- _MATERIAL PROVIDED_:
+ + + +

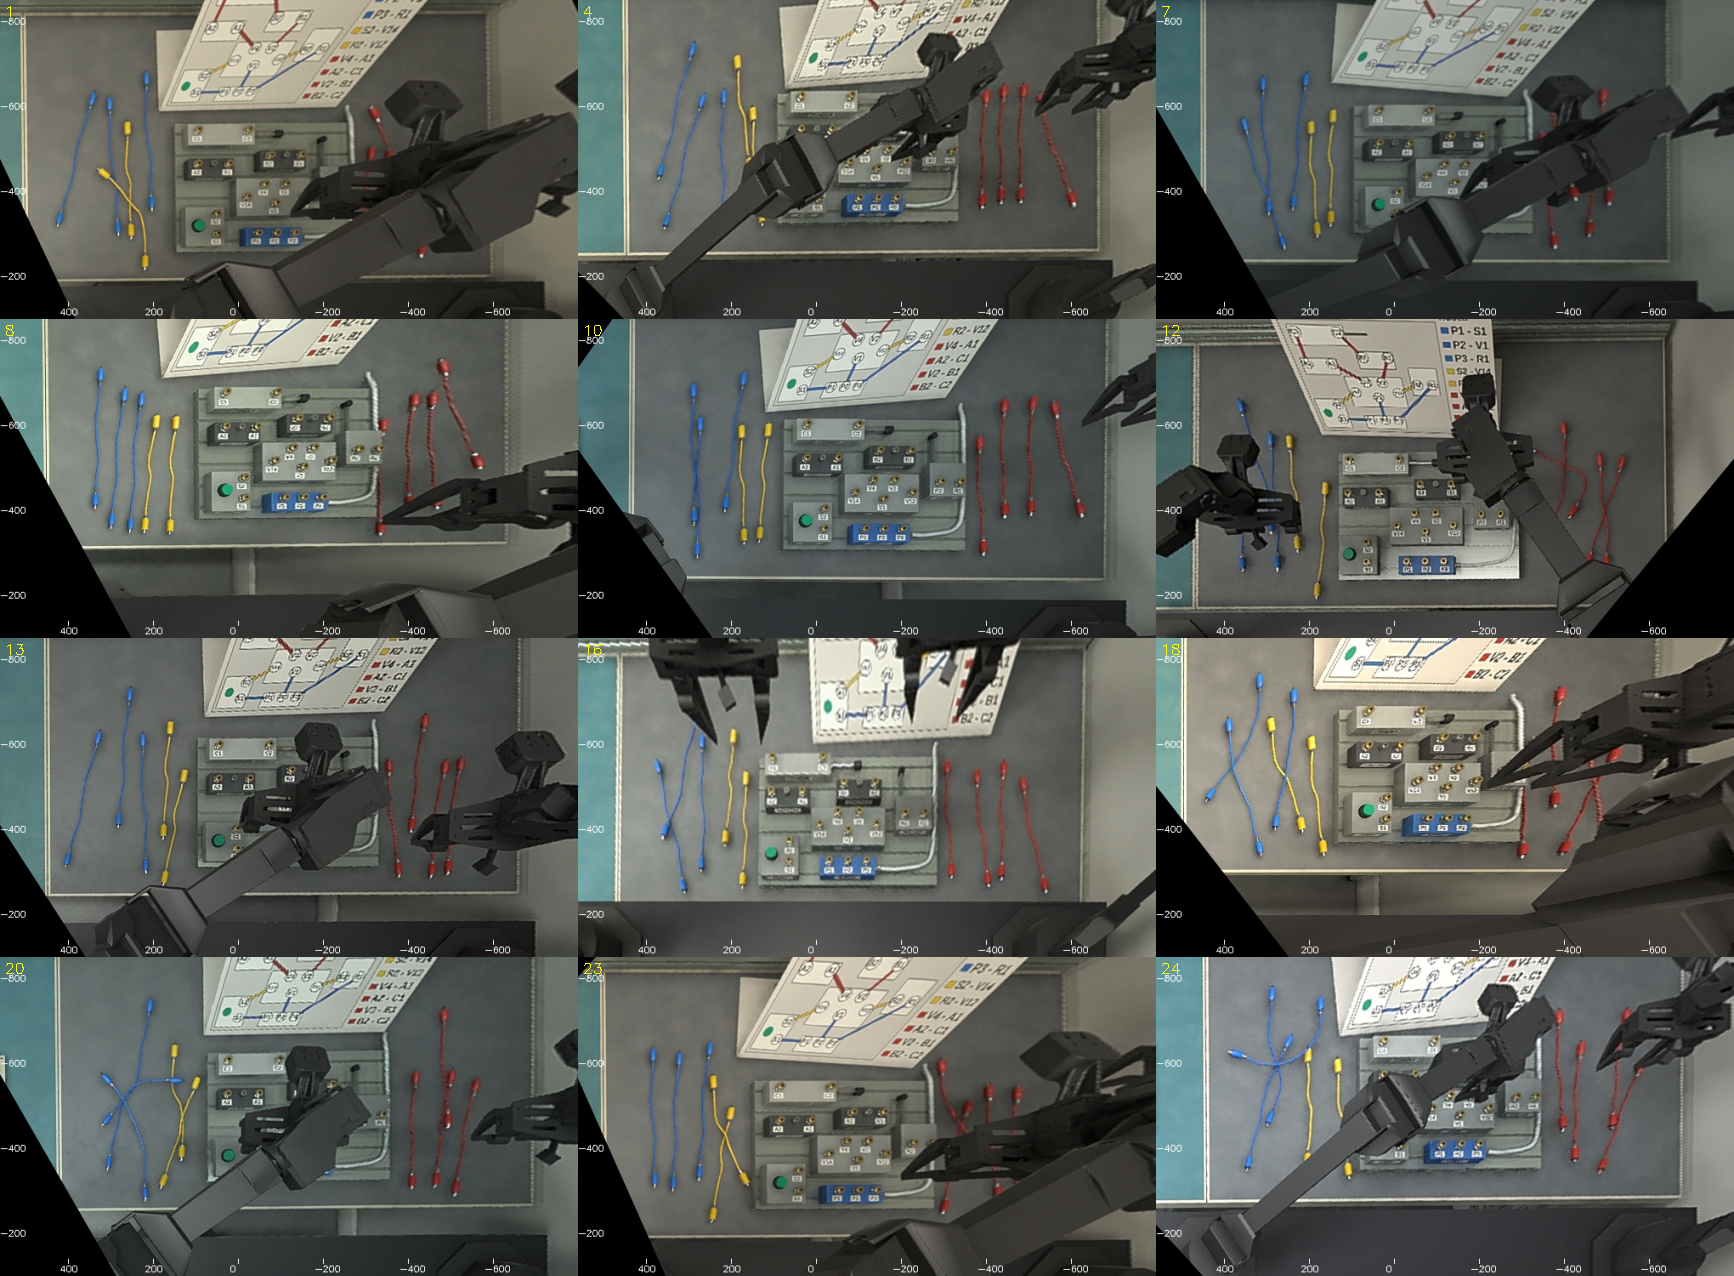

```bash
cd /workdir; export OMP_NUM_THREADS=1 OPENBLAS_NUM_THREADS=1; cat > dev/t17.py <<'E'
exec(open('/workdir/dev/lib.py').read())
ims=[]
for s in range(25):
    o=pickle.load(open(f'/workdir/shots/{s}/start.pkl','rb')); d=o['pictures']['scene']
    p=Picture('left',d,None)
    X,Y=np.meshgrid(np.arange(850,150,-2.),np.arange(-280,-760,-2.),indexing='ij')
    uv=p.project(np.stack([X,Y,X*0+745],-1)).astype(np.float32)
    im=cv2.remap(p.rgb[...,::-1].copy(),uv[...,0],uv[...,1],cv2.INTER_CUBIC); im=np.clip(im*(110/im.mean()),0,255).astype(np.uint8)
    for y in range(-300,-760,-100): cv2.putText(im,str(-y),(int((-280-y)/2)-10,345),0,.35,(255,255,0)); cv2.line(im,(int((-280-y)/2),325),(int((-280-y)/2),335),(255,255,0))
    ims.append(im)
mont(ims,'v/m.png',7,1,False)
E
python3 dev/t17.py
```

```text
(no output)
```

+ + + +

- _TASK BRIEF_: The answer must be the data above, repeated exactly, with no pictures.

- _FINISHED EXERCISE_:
```bash
cd /workdir; export OMP_NUM_THREADS=1 OPENBLAS_NUM_THREADS=1; cat > dev/t17.py <<'E'
exec(open('/workdir/dev/lib.py').read())
ims=[]
for s in range(25):
    o=pickle.load(open(f'/workdir/shots/{s}/start.pkl','rb')); d=o['pictures']['scene']
    p=Picture('left',d,None)
    X,Y=np.meshgrid(np.arange(850,150,-2.),np.arange(-280,-760,-2.),indexing='ij')
    uv=p.project(np.stack([X,Y,X*0+745],-1)).astype(np.float32)
    im=cv2.remap(p.rgb[...,::-1].copy(),uv[...,0],uv[...,1],cv2.INTER_CUBIC); im=np.clip(im*(110/im.mean()),0,255).astype(np.uint8)
    for y in range(-300,-760,-100): cv2.putText(im,str(-y),(int((-280-y)/2)-10,345),0,.35,(255,255,0)); cv2.line(im,(int((-280-y)/2),325),(int((-280-y)/2),335),(255,255,0))
    ims.append(im)
mont(ims,'v/m.png',7,1,False)
E
python3 dev/t17.py
```

```text
(no output)
```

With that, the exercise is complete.